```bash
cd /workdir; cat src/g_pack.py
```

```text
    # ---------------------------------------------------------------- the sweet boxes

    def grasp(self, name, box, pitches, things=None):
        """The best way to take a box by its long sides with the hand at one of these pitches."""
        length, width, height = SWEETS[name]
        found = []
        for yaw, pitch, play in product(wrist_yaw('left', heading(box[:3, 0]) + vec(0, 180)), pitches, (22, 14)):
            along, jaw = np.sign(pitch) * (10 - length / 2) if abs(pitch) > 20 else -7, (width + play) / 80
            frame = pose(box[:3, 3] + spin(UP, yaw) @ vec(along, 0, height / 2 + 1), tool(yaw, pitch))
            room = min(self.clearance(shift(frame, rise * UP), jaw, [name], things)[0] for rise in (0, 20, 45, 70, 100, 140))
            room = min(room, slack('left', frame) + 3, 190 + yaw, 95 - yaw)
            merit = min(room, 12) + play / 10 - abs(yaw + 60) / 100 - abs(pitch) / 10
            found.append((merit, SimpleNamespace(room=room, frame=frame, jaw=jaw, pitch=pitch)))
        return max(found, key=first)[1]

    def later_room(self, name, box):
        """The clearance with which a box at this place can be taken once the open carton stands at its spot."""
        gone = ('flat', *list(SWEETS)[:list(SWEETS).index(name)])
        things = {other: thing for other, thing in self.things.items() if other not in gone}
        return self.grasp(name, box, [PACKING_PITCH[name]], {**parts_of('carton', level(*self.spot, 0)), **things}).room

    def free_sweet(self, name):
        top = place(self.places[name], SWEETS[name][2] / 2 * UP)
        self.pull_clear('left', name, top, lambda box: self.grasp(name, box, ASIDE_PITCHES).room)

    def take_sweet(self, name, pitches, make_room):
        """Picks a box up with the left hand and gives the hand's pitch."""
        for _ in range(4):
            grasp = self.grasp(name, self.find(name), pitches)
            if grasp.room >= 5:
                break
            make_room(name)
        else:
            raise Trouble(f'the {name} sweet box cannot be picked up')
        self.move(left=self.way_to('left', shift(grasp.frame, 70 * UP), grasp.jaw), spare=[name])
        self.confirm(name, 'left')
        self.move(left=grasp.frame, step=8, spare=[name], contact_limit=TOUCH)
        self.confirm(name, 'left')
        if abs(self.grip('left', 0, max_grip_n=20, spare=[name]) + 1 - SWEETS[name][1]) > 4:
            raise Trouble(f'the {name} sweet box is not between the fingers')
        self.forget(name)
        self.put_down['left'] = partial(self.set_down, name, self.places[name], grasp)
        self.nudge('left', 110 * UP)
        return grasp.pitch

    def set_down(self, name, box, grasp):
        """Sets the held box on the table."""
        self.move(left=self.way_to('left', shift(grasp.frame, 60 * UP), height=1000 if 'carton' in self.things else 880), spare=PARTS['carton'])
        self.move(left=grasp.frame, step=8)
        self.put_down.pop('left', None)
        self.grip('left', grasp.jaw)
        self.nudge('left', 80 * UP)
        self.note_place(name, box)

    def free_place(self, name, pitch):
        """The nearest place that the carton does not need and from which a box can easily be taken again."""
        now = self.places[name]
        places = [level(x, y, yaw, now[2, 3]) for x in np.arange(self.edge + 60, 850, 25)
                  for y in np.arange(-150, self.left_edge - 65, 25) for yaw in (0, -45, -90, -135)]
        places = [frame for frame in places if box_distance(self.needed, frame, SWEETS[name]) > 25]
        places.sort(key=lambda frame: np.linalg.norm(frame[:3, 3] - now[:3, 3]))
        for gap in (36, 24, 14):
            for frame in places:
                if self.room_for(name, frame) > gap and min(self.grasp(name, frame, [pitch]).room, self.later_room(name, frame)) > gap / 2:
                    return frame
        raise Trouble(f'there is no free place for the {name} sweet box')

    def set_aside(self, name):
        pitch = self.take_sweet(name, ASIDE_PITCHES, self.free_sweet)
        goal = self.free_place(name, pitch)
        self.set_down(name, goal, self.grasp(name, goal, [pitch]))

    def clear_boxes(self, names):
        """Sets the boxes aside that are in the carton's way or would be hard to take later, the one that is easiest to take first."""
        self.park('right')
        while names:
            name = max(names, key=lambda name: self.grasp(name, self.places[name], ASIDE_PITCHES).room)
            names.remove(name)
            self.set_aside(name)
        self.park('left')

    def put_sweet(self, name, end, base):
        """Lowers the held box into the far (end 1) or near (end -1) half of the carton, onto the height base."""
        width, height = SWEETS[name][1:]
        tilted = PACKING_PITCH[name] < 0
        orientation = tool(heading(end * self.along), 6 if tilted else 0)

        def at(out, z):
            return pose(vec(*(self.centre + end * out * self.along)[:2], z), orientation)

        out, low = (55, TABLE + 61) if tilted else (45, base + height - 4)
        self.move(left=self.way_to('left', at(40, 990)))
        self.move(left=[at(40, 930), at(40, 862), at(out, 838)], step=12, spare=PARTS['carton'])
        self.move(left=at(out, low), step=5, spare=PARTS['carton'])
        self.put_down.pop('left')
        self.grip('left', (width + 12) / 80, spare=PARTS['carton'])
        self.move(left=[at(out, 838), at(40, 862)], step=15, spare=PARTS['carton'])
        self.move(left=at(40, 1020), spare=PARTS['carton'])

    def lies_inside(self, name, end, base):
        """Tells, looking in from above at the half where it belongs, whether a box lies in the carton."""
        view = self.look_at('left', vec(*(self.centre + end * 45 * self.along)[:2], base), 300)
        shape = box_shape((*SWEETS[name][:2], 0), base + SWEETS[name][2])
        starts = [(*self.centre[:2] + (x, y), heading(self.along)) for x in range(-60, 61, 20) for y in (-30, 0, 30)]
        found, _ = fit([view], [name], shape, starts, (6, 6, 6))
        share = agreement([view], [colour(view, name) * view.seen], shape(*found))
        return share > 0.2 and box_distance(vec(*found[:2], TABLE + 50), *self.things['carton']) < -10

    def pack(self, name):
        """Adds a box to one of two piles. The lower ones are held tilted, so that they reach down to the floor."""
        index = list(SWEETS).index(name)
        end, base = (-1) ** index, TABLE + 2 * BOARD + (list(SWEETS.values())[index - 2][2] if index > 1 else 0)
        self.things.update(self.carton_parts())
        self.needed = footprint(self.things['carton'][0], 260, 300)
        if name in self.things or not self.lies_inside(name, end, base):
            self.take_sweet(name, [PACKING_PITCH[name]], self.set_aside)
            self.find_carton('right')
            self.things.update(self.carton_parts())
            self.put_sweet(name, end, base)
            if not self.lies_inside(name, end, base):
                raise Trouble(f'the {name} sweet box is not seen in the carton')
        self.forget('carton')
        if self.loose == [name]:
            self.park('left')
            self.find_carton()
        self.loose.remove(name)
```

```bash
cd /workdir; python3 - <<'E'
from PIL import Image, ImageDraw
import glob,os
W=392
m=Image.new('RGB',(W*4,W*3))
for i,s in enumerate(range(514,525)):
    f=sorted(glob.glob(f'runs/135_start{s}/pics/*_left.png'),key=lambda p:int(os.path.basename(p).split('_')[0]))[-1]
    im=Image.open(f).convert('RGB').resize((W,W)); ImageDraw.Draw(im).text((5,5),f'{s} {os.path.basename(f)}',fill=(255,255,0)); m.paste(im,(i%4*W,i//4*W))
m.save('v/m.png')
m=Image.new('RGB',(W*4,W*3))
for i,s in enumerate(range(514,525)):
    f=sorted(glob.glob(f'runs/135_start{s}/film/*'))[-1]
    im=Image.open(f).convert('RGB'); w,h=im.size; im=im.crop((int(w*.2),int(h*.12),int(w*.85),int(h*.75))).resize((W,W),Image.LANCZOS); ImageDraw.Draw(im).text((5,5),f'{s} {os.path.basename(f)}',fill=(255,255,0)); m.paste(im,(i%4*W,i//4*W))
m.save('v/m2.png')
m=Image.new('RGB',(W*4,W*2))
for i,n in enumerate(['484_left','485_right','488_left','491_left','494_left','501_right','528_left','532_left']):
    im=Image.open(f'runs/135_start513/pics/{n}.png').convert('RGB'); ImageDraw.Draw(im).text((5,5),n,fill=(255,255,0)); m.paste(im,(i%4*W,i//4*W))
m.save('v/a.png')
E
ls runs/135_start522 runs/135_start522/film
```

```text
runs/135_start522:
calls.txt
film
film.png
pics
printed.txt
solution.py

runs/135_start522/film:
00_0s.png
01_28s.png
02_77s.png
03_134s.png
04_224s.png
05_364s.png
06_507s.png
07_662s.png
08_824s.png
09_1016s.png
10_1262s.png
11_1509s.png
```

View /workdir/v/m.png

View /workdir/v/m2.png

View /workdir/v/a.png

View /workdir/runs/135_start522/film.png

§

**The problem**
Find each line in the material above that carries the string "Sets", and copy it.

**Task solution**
        """Sets the held box on the table."""
        """Sets the boxes aside that are in the carton's way or would be hard to take later, the one that is easiest to take first."""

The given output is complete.